Screen Shot 09-20-17 at 05.05 PM.PNG


Tangential
forces (Fc in the pic) push down on your lathe tool when the tool is buried in the cut. They comprise about 75% of the sum of all the forces your tool experiences so anything that reduces or mitigates this force is a good thing.

Radial forces (Fr in the pic) push the tool out of the cut at a 90° angle. They are about 1/3 – ¼ the magnitude of Tangential forces but they matter because this is what causes deflection. Since the turning tool is somewhat rigidly mounted and is mostly non-compressible, Radial forces will cause the work piece to flex away from the tool instead. Our goal is to reduce this force to the extent we can to improve accuracy.

Axial forces are feed forces (Ft in the pic). In general, axial forces do not directly affect the cut. As the tool moves toward the chuck, the forces it encounters are these feed forces.

Each cutting force can actually be measured with strain gauges attached to the tool but I don’t own any. When I experimented with this stuff over 20 years ago, all I had was an ammeter hooked up to the motor of my lathe. My theory was that as I altered each angle of a turning tool, it would alter the cumulative cutting forces and I would be able to see a change in the motor load. I admit this is a really crude and insensitive set up but it was all I had at the time. Sadly, I lost the numerical data but I remember the results and here is what I think I know:
  • Cutting conditions matter. Assuming that motor load implies a change in cutting forces, as depth of cut and feed rate increase, cutting forces go up. As cutting speed increases, forces actually go down.
  • Increasing the relief angles reduces cutting forces. The more relief angles increase, the lower the forces. However, this also weakens the cutting edge so changes here must be conservative.
  • Increasing side rake reduces cutting forces more than increasing relief angles does. [It does this by shortening the Shear Plane length. The Shear Plane is an actual plane that extends at a 90° angle from the cutting tip through the thickness of the chip. As the Shear Plane length gets shorter, cutting forces go down, and vice versa.]
  • Increasing back rake reduces cutting forces (same Shear Plane nonsense) but less than increasing side rake does.
    o Back rake has more of an impact than you might think. If you look at the tool from the front you can see that the included angle at the side cutting edge is comprised of the side relief and the side rake angles. If you look at the tool from side you can see that the end relief and the back rake form another cutting edge, the end cutting edge. Alterations to either rake angle alters Shear Plane length so both impact on cutting forces.
    o Back rake also shifts the focus of cutting force concentration. In general, cutting forces will run perpendicular to the side cutting edge. This is reflected by the direction of chip flow. If you look at a tool ground with relief and side rake angles only, the chips will flow perpendicular to the side cutting edge. Now, when you add back rake you are adding that second included angle at the front end of the tool and that changes the focus of the forces. Now the chip flow direction is no longer perpendicular to the side cutting edge; it angles down and away from the tip of the tool. As back rake increases, the point where the chip leaves the work piece shifts closer and closer to the tip of the tool and when that happens the finish improves. Moreover, if you look carefully, you’ll see that chip flow rate actually increases and the chip thins out.
So, let’s summarize this into something useful:
1. Increasing the relief angles reduces cutting forces. It also improves finishes because it reduces rubbing under the side cutting edge. Increasing relief angles removes support under the cutting edge; use restraint when the tool will see high cutting loads.

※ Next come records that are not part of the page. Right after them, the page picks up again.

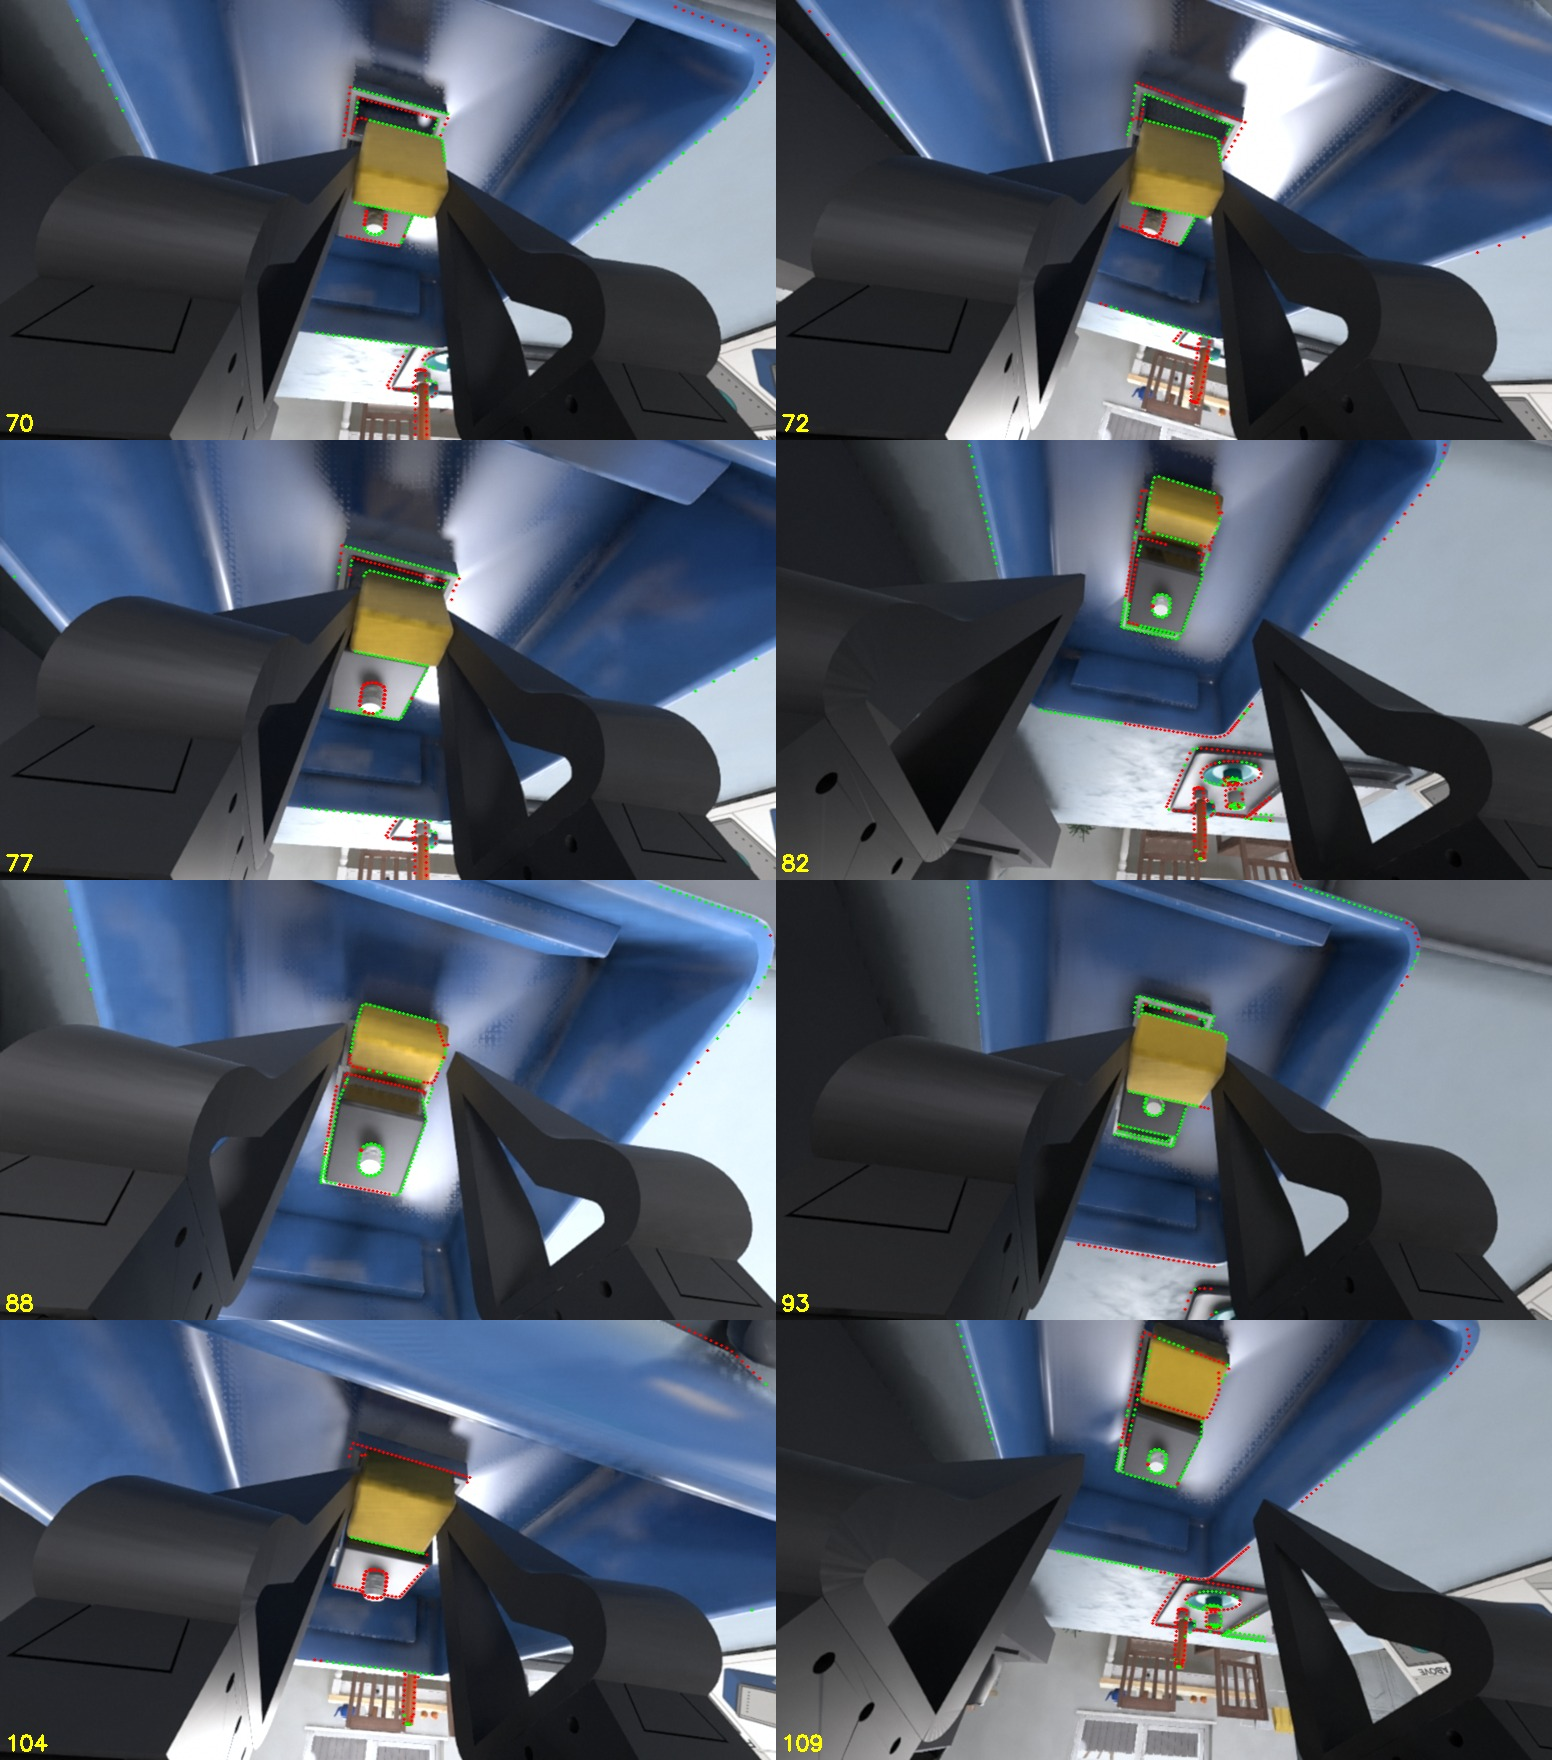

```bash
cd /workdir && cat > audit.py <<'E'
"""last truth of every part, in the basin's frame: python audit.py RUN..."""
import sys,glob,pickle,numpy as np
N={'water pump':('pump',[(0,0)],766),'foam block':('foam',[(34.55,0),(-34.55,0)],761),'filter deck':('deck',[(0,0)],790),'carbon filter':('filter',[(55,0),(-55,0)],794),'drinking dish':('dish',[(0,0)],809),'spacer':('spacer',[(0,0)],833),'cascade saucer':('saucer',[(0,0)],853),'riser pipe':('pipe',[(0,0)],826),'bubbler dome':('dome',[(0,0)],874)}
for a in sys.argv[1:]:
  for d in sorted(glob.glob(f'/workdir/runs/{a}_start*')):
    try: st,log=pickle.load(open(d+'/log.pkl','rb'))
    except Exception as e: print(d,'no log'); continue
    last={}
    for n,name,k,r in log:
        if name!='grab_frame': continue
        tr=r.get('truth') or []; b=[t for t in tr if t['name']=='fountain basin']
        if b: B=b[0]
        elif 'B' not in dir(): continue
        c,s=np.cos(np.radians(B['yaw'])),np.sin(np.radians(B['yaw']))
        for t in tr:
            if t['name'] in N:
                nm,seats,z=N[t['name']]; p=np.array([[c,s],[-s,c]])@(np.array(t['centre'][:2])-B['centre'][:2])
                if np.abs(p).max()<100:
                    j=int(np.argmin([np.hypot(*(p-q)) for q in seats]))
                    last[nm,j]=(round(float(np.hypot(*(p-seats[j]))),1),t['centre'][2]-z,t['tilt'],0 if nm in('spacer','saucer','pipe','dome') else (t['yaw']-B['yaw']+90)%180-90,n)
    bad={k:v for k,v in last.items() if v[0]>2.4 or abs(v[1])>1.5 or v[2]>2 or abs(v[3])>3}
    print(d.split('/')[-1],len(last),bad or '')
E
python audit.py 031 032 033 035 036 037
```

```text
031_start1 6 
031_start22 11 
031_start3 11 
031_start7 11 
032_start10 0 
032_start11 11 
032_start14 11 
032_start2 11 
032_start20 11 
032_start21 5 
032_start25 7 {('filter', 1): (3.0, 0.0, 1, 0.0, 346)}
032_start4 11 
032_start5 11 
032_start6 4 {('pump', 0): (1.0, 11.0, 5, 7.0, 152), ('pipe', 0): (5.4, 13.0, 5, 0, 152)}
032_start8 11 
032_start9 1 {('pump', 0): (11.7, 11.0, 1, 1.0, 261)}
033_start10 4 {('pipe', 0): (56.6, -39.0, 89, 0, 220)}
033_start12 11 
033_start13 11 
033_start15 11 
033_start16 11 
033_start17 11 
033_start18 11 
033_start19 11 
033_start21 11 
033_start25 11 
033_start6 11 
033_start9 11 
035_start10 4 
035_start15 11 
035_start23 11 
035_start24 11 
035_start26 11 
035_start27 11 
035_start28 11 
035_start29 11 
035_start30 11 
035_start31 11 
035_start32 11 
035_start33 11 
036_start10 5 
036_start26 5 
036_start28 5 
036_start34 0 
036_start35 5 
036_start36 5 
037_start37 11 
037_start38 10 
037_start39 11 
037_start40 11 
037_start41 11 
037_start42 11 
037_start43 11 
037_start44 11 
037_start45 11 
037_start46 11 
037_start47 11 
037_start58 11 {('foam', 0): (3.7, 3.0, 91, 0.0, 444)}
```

2. Increasing side rake reduces cutting forces more than increasing relief angles. As side rake increases, chip flow accelerates. Since much of the heat in a cutting operation is retained in the chip, increasing side rake also reduces cutting temperatures.

3. Increasing back rake reduces cutting forces but less than changes in side rake does. It accelerates chip flow so it also contributes to cutting temperature reduction. It also changes the focus of cutting force concentration and improves finishes.

4. As cutting speed increases, cutting force magnitude decreases. This is useful, especially in harder materials. When you’re trying to come in on size, take a lighter depth of cut and increase speed and this will reduce Radial forces so there is less deflection. The tool cuts with greater ease and more accuracy.

You can use this information to modify any turning tool should you decide to do so. I’ll show you how to apply it shortly.

The Angle Table
In general, what defines the function of a lathe tool is its shape. How well it works and the material it works with is dependent on the angles the tool is ground with. If you look at a lathe tool angle table, you will see that the angles are material-specific.

angle table.png

The table angles define the tip geometry of a conventional lathe tool. You would choose a shape for your tool and then set your tool rest to grind the side and end (front) relief, then re-set the table for your side rake and angle the tool at your back rake angle and then grind both features at the same time. Each angle would change as you grind tools for each material type. The table is simple and easy to use.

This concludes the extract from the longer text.